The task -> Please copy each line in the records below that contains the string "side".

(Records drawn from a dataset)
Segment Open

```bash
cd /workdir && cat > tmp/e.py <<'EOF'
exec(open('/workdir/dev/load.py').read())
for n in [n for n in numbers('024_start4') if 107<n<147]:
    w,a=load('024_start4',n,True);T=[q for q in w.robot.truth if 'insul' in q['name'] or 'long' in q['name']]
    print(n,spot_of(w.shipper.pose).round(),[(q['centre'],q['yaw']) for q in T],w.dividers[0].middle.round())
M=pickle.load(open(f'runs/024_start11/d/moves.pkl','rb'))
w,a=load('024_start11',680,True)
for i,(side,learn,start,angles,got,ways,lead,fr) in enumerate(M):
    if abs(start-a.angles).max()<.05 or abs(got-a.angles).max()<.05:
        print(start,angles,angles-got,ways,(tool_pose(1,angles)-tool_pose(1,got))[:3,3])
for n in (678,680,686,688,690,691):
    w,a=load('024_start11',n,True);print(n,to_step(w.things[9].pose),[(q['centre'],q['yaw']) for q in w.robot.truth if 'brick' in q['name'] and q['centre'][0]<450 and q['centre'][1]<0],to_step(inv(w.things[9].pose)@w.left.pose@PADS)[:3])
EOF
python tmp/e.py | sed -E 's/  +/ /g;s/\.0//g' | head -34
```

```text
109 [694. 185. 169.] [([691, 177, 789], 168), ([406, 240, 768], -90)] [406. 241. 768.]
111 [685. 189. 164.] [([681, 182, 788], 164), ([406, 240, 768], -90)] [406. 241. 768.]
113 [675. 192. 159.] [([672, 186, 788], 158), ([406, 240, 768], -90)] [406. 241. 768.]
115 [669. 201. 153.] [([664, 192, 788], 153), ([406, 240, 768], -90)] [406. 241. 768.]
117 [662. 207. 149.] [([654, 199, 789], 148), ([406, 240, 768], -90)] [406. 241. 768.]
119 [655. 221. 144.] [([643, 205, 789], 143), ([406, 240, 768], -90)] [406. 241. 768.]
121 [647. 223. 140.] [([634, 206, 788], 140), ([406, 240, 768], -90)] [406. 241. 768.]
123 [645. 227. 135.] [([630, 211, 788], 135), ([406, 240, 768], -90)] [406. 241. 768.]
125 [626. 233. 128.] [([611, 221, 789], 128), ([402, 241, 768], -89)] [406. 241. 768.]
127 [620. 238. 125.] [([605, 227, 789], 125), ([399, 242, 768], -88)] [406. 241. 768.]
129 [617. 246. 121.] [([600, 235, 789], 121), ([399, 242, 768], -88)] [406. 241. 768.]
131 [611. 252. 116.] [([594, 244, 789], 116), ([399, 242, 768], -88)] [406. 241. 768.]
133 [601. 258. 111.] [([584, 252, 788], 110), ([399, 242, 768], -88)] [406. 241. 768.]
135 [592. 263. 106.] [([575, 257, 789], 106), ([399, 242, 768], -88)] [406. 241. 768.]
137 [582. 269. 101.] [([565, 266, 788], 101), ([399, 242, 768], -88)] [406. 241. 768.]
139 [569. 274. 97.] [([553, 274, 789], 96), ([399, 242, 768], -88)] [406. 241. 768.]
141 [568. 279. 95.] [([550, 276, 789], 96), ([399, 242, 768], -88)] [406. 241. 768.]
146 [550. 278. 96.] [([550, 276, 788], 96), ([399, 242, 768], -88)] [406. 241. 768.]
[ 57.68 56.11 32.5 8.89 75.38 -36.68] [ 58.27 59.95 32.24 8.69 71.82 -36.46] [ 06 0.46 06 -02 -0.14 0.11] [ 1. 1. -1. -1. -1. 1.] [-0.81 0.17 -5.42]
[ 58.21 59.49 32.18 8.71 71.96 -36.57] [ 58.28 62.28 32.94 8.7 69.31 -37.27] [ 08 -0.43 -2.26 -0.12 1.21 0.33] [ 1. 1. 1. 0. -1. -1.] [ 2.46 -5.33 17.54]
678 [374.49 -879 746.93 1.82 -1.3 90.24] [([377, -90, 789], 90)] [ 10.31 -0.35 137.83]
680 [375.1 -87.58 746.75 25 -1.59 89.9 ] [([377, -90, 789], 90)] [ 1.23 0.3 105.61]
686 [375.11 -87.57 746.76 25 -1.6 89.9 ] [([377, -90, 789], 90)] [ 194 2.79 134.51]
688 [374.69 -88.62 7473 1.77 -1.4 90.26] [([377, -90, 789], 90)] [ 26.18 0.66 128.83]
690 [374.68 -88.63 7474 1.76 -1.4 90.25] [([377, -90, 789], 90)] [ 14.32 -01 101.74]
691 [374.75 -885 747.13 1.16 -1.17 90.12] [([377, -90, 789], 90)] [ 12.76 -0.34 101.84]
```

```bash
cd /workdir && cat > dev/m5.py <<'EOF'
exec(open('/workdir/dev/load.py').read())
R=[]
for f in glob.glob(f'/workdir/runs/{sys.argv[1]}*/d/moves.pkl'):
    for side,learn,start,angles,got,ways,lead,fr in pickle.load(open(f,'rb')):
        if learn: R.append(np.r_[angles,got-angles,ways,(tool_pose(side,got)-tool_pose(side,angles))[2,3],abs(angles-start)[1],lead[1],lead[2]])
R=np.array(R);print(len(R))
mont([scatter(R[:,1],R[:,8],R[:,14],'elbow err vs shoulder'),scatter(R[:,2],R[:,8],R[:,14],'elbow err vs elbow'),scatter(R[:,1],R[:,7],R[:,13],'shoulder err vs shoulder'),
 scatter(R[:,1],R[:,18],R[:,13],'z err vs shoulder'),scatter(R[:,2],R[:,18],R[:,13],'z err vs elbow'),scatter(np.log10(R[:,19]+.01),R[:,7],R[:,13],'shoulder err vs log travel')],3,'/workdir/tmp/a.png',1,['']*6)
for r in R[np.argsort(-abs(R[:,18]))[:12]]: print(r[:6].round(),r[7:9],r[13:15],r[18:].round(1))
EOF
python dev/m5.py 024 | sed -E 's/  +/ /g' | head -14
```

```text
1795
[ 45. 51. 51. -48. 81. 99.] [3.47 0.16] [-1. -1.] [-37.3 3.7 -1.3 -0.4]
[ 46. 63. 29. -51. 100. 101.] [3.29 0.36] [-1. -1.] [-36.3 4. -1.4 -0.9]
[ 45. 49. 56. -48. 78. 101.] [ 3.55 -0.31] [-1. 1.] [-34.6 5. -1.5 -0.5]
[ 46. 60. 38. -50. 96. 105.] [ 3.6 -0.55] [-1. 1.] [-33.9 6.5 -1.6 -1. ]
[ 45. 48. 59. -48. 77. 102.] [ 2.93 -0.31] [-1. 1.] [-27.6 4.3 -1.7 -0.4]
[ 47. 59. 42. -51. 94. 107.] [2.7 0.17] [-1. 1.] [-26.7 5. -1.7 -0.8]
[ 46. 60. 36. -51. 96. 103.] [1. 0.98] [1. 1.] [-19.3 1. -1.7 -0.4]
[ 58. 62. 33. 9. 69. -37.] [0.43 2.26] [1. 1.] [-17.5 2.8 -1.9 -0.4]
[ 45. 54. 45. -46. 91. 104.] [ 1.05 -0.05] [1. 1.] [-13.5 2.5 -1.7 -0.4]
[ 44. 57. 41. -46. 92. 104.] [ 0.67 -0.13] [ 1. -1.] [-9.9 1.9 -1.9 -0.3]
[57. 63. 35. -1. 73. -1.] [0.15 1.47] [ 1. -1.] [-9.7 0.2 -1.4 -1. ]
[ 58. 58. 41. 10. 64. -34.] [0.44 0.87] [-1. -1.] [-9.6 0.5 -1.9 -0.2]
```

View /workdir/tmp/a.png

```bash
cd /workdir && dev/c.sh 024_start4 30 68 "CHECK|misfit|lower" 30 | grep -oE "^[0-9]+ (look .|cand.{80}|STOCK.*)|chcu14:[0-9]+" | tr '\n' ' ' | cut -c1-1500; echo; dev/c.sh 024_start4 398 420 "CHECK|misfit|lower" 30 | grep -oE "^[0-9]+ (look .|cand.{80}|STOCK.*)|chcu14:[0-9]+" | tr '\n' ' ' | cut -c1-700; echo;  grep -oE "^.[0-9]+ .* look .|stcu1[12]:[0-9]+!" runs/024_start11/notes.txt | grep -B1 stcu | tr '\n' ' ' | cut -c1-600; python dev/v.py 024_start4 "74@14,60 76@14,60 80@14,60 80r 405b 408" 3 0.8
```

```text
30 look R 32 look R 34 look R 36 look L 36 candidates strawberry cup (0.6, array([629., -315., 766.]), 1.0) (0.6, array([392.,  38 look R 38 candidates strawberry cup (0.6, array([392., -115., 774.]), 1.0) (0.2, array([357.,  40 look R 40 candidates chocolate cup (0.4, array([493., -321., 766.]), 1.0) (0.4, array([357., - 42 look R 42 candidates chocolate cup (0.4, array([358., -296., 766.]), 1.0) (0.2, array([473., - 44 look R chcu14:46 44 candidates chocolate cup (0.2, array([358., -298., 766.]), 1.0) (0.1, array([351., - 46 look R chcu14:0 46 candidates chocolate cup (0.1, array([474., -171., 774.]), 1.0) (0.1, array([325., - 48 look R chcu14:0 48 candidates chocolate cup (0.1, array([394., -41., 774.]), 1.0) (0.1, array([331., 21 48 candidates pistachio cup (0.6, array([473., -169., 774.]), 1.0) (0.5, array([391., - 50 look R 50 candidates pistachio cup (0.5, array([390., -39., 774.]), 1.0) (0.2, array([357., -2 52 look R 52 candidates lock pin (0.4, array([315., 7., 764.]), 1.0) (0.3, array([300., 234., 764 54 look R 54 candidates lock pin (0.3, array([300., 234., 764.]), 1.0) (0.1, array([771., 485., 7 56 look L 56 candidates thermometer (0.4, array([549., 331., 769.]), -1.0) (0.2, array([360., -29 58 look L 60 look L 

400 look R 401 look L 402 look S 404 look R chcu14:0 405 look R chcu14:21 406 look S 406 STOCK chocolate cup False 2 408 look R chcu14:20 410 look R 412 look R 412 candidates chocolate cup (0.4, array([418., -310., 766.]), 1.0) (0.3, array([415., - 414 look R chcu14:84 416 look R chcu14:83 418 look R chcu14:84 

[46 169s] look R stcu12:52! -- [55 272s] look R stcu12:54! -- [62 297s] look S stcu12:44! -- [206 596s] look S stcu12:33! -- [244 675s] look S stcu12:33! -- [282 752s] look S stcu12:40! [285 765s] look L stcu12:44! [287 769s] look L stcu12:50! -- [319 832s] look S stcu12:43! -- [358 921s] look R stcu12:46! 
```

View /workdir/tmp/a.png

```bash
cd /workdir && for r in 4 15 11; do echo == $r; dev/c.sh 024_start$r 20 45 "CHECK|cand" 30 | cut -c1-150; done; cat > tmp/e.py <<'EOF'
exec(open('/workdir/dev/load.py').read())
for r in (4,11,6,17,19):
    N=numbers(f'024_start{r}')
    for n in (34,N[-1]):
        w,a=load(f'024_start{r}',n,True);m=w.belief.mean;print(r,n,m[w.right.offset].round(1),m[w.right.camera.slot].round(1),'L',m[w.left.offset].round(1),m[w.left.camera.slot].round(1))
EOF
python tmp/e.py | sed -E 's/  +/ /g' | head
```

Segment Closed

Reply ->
for i,(side,learn,start,angles,got,ways,lead,fr) in enumerate(M):
    for side,learn,start,angles,got,ways,lead,fr in pickle.load(open(f,'rb')):
        if learn: R.append(np.r_[angles,got-angles,ways,(tool_pose(side,got)-tool_pose(side,angles))[2,3],abs(angles-start)[1],lead[1],lead[2]])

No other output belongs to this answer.